— Все, что Реймар говорил о шести парнях, вранье. Я только один-единственный раз спала с мужчиной, но тогда я была еще почти ребенком. Целую зиму после этого мне хотелось наложить на себя руки. С тех пор мне открылся доступ в потусторонний мир. Клянусь Богом на небесах, что каждое мое слово — истина! Послушай, а правда, что между тобой и этой потаскухой из Фаграбрехки что-то есть?
— Она вовсе не потаскуха, — вымолвил он тихо, а сам побледнел, и у него внутри что-то задрожало.
— Не потаскуха? Ах вот оно что! Ну, раз так, значит, правду говорят люди, что ты спишь с ней.
— Нет. Это неправда.
— А почему же она тогда кричала нам вслед?
— Не знаю.
— Почему ты все время молчишь?
— А что я должен говорить?
— Откуда я знаю? — Она закинула голову, сделав гримасу досады и нетерпения. — Ох и скучный же ты! И какого дьявола я торчу тут с тобой?
— Мы же встретились с тобой на дороге, — напомнил он.
— Нет, — сказала она, — это неправда.
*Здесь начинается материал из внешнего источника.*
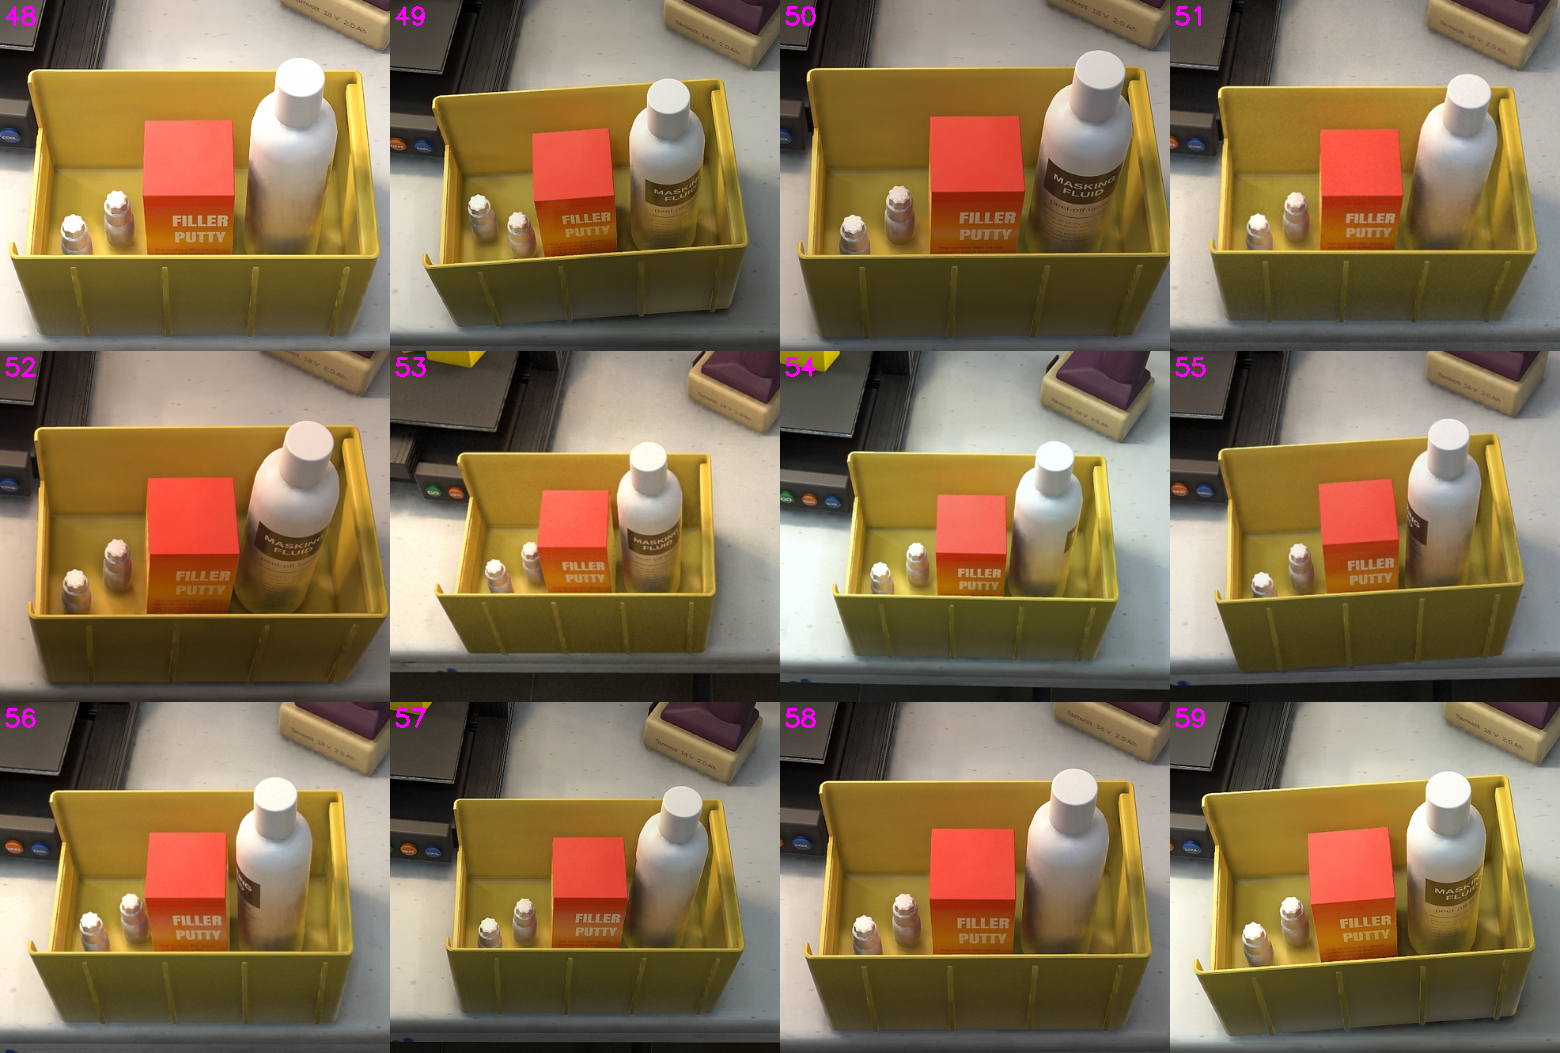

Я искала тебя. Ты единственный человек в поселке, которого мне хотелось увидеть, потому что твои волосы, глаза и руки напоминают мне что-то, а вот что — никак не могу понять. И еще потому, что я воскресила тебя из мертвых. Я надеялась, что ты мне поможешь сегодня, ведь если не сегодня… Послушай, я хочу спросить тебя вот о чем: неужели ты действительно веришь, что есть другой мир? Что все это не брехня? Неужели ты веришь, что на свете вообще существует правда? А не думаешь ли ты, что наука о душе — это пустая болтовня? Не кажется ли тебе, что человек, когда подохнет, просто рассыплется в прах, как и всякая другая падаль?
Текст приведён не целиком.